Taxact.com is offering free federal and state tax returns for those filing simple 1040 EZ/A returns. Simple filers can get the free option, and other packages cost up to $74.95 for the self-employed package, with an additional cost for state filing.
All in all, these do-it-yourself online tax filing options will offer big-time savings if you’re used to paying a tax pro to handle all of your paperwork. Better still, the sites make filing a painless, step-by-step process, which is why more and more people are logging in to settle up with the IRS.
If you prefer to handle your taxes the old fashioned way, you may also be eligible for free in-person help with tax preparation.
Try before you buy and commit
One of the best aspects of most tax programs is that you can try them out for free. The three biggest online tax prep services all let you complete and view your tax return without paying and only charge when you file. If you only have a W-2 and nothing else, you may even be able to use a program like this for free.

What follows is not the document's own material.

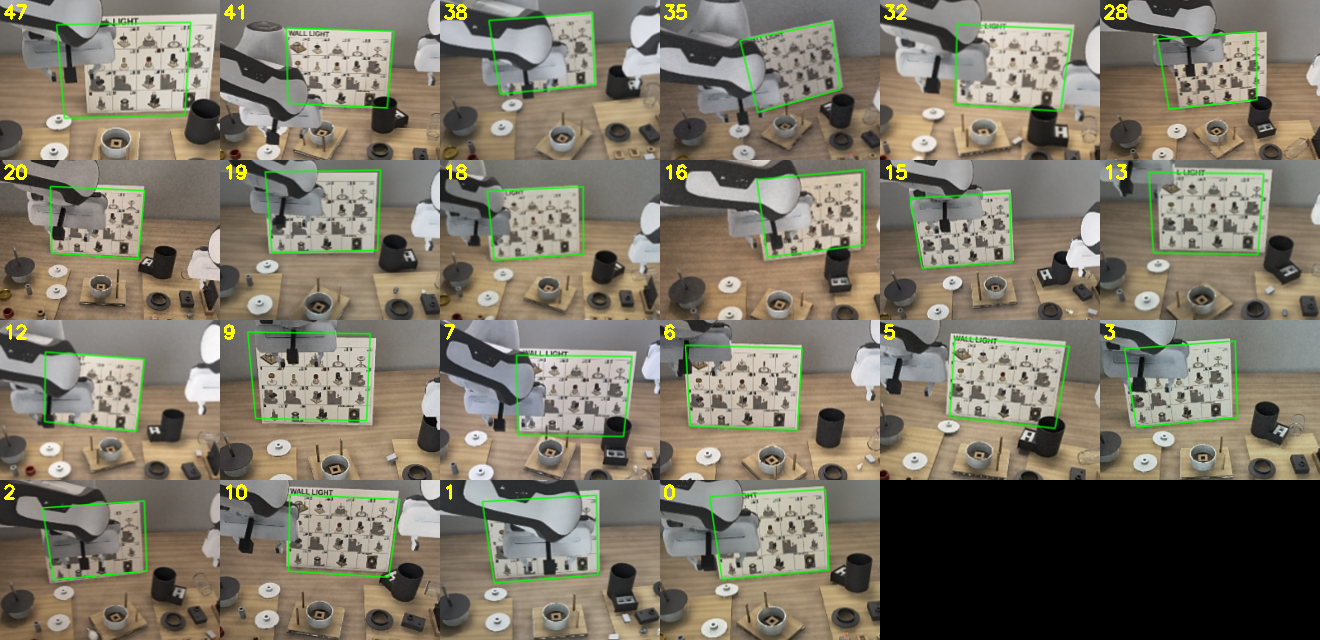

With no commitment, you can try doing your taxes yourself online. If you have trouble or don’t like the result, the only cost was a little bit of your time. Until you click the button to pay and then file, you can always change your mind without spending a penny.
If you know basic math, can read, and know how to use a computer, there are few reasons you would need to hire an accountant to do your taxes. Thanks to the ease, low cost of online tax prep software, you can safely try DIY taxes without worry. You have nothing to lose but could save a ton of money on tax prep fees. That’s a big financial win that could keep saving you money for many years to come.